Not many years later I was introduced to the Lord of the Rings trilogy.  That is a tale as melancholy as the elf story, but read it I did.  It is the only book I ever read that I found to be so intense that I would run to the bathroom and throw up and then come back and read some more.  (Generally I have a cast iron stomach.)  And sure enough, there are ents.  They are sort of shepherds of the trees.  That’s not quite what my elf taught me, but close enough.  And in the novel, there is the Last March of the Ents, where the vanishing creatures go to Orthanc to do battle, futile, but glorious, and celebratory of the great power that had once been the ents’. 

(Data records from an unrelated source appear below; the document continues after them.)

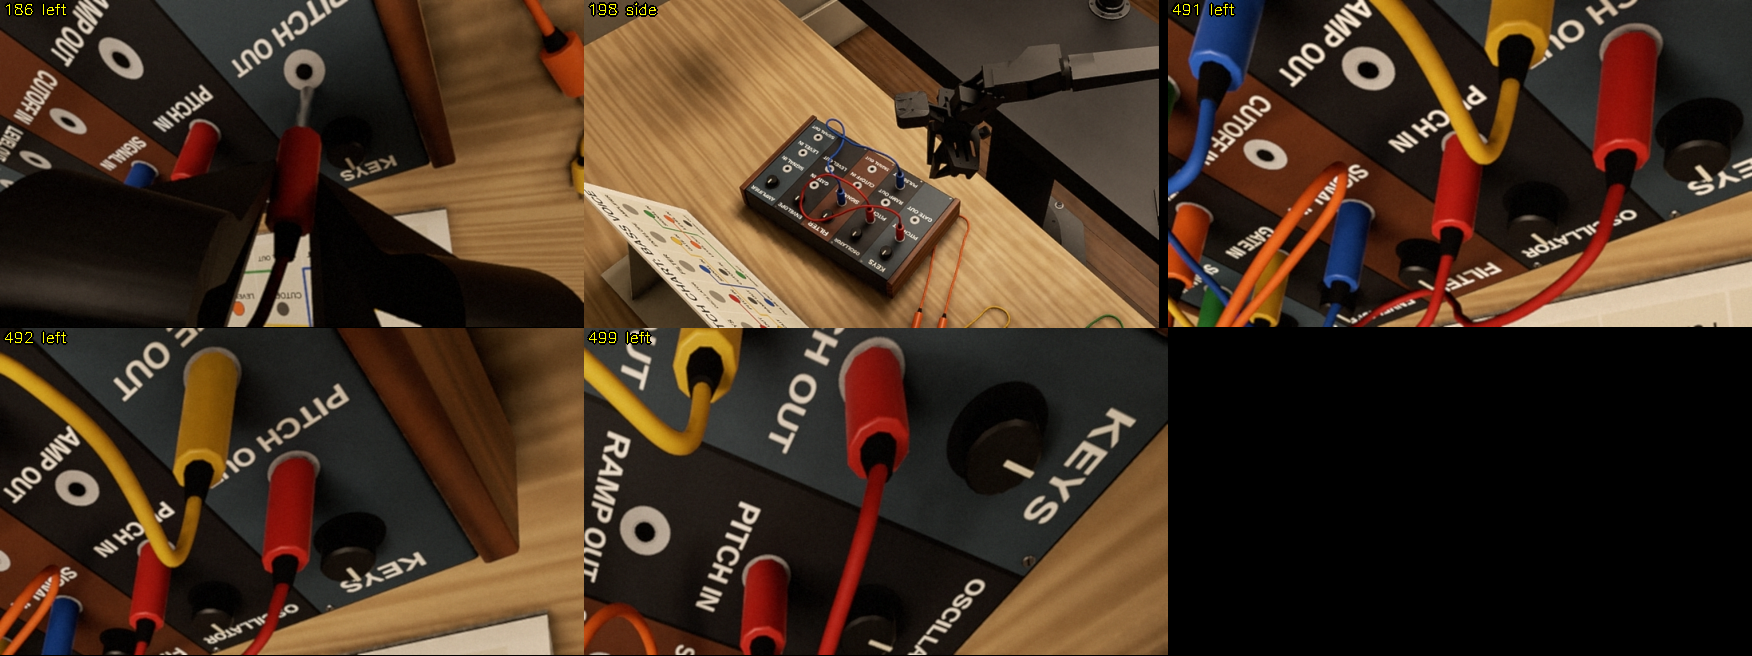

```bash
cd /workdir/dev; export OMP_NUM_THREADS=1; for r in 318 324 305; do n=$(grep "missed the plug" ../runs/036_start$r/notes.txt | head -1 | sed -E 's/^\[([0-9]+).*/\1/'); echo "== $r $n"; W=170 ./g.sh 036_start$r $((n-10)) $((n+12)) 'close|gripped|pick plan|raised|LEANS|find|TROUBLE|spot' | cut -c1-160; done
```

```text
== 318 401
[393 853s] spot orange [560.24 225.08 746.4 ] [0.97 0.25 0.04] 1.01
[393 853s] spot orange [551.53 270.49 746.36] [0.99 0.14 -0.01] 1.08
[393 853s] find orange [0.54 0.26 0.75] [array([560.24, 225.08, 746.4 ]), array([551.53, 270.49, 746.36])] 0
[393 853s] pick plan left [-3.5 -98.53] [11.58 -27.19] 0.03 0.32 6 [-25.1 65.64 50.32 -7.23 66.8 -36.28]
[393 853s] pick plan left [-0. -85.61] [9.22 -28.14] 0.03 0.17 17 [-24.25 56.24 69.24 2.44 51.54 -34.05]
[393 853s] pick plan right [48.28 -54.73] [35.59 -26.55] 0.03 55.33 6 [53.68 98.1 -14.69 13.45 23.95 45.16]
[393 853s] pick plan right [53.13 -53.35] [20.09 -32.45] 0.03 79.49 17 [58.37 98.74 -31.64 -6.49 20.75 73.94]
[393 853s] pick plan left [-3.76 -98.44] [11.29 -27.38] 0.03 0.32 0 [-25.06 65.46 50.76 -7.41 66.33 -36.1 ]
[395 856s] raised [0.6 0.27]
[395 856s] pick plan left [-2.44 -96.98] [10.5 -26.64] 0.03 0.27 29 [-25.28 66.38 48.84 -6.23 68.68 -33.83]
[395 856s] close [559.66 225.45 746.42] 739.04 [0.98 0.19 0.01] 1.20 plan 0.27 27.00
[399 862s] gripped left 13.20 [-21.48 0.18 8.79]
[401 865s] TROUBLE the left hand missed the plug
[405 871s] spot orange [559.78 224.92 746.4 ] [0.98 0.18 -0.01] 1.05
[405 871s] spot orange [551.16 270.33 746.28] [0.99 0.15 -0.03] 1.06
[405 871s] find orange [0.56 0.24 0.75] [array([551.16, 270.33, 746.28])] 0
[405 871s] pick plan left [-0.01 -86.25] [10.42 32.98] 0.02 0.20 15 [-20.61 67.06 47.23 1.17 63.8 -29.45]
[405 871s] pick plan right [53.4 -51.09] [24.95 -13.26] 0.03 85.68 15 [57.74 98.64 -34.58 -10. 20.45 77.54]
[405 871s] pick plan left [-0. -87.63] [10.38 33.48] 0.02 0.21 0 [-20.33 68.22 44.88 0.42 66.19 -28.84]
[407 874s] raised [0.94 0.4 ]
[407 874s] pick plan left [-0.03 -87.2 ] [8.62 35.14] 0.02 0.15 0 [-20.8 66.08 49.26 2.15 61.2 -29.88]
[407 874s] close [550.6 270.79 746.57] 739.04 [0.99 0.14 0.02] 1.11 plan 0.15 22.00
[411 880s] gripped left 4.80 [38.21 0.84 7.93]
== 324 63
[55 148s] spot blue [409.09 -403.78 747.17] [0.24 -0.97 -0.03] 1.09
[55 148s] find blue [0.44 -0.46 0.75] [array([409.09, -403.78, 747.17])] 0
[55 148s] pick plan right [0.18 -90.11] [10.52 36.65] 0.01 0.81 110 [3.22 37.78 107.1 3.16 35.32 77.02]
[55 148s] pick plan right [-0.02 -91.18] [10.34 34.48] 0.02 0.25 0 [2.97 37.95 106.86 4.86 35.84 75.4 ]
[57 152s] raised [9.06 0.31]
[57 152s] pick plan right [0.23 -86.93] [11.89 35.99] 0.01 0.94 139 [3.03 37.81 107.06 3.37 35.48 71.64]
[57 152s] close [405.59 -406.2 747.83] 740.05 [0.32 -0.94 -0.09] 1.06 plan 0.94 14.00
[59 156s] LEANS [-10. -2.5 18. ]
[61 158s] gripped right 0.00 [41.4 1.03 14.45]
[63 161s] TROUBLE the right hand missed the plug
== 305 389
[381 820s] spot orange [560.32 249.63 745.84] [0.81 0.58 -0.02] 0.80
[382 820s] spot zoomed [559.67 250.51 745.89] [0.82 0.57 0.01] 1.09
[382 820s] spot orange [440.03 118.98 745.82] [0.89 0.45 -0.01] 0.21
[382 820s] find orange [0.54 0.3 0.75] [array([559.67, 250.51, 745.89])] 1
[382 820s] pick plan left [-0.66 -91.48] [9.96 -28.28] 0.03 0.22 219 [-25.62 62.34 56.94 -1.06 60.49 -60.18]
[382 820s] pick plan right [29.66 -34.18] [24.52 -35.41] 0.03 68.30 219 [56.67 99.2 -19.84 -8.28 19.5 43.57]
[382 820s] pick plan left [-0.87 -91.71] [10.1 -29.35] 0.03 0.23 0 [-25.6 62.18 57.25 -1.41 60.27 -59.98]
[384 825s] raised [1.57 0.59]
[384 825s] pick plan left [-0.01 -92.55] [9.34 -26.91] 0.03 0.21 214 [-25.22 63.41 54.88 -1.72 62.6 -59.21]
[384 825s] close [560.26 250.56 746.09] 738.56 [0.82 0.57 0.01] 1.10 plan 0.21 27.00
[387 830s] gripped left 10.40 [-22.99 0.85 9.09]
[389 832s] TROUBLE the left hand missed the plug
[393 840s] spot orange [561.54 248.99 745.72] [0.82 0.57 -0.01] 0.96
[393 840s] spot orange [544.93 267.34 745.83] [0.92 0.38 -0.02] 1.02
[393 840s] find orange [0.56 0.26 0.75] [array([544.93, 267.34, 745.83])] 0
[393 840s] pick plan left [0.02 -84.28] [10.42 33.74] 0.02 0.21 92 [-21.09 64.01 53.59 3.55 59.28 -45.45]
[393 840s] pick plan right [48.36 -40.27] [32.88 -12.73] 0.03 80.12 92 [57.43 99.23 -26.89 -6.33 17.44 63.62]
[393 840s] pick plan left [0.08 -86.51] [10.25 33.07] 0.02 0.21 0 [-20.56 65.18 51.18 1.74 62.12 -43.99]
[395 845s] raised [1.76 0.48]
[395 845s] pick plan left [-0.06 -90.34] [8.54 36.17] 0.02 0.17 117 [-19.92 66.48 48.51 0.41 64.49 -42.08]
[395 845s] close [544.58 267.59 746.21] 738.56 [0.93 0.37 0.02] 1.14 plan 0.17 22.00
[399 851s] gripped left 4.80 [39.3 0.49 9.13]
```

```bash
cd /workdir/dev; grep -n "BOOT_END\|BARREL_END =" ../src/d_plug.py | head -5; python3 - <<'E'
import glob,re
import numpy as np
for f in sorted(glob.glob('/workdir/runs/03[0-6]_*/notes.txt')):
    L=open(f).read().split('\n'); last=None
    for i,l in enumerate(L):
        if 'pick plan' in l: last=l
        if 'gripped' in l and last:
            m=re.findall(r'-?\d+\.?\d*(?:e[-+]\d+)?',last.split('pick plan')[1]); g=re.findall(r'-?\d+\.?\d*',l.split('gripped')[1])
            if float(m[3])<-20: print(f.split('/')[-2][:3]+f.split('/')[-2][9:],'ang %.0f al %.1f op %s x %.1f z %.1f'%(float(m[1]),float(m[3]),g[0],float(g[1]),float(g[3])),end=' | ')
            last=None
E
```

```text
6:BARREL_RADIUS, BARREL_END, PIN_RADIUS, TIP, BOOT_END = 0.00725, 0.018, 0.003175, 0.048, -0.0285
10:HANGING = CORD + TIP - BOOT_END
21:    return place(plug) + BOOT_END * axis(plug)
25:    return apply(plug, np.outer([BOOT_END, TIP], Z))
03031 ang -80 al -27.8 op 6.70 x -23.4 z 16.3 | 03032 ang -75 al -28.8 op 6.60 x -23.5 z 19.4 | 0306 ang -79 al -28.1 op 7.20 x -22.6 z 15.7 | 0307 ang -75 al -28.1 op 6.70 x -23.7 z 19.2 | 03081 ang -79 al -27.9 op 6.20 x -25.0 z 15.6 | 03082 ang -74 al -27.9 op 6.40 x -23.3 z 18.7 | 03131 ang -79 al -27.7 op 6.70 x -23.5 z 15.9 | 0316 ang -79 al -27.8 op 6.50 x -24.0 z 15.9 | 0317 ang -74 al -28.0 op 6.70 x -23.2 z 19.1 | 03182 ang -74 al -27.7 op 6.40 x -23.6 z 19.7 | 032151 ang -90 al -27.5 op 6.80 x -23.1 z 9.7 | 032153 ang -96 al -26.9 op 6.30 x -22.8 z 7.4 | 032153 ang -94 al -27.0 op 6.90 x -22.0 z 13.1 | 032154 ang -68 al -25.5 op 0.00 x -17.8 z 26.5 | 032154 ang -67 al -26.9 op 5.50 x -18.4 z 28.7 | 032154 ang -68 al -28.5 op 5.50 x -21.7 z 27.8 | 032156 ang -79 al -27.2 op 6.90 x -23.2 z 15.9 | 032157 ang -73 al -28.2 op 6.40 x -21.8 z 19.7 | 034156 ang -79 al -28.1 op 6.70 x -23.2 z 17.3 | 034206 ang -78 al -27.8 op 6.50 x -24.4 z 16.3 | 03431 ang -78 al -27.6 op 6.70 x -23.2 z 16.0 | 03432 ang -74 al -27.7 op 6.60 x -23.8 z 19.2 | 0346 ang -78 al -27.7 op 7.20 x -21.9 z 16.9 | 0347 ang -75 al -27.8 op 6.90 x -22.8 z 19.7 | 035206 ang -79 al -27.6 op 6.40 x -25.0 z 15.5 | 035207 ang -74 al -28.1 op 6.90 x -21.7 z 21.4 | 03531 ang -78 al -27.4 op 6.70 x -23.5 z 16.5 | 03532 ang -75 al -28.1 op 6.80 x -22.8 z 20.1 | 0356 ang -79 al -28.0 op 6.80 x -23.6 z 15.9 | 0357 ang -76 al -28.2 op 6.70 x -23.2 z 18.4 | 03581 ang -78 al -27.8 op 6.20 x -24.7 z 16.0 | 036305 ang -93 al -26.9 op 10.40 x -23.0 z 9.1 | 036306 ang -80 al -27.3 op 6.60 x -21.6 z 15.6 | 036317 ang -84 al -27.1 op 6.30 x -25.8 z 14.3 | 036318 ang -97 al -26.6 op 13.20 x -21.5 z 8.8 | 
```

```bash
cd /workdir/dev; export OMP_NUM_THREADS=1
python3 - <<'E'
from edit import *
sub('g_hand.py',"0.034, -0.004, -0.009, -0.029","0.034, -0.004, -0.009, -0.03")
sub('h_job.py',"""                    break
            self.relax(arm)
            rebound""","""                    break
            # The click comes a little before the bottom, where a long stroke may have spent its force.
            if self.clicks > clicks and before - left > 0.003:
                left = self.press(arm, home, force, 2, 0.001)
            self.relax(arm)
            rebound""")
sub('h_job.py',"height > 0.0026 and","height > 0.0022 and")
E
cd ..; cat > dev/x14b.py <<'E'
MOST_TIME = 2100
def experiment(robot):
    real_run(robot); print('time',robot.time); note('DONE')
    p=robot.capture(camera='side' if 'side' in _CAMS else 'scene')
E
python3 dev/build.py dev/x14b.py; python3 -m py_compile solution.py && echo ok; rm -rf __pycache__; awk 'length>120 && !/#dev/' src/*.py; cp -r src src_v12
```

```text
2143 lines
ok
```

Fast forward a few decades and hop over to an alternate reality and we are about here.  I suppose you have heard about Daech, or Isis or Isil or IS or whatever.  They have fomented a revolution in the mid east and have been sadistically chopping the heads off journalists, social workers and by and large decent people who fall into their clutches.  Recently they announced they had burned alive a pilot who had been working against them.  This is not accidental evil; this is evil coldly invented and heedlessly pursued. 

The only effective force against Daech has been the Kurds, a people who – like the Scotch Irish – have never had their own country.  A lot of people think they should.  Like the Scotch Irish, it seems that they have a trifling increase in Rh negative genes compared with surrounding people.  I used to put a lot more weight on that than I do any longer.

Anyway, recently a volunteer was noticed among the Kurds.  He must have been an American because he was carrying a sniper rifle, and his t-shirt said, “Jesus is lord.”  When questioned he said, “They were there for us when we needed them.  If our government won’t help them, I will.” 

Welcome to the real America.  Hey, all you politically correct voices; this is the reason you are free to say any blasted thing you want to.  It is the reason I am able to say what I want to.  Without that young man and his peers, I am nothing.  With them, yeah, I think there’s a chance.

They are warriors, not soldiers; they fight for what they think is right, not because they are told to.  They are good shots.  They have access to the best equipment in the world.  They look like red devils, even when they are relaxing and having a good time.  And they come by the millions.  It used to be tens of millions.  One day it will be thousands, but right now it’s millions.

If they think Daech needs to go away, it will go away.  When the rest of the world is reminded of what America can do, things will get a lot more pleasant for the world.  Of course they will get no credit.  But they will make it happen so others can grab the credit.  But the rest of the world will think, “Don’t get the Americans angry.  Bad things happen to you.”

And so it will be for a generation.  That takes us to 2045.  The next regime change, the one that ends the American era, is due in roughly 2070.  If you wonder what a regime change is like, Daech is making that quite clear.  So somewhere in those 25 years it happens, and this time there will be thousands, not millions, willing and able to resist. 

But we are privileged to see the last march of the ents.  Maybe if we can get the word out the whole world will change, become a decent place.  But if not, relax and watch the show.  This time the good guys are going to win.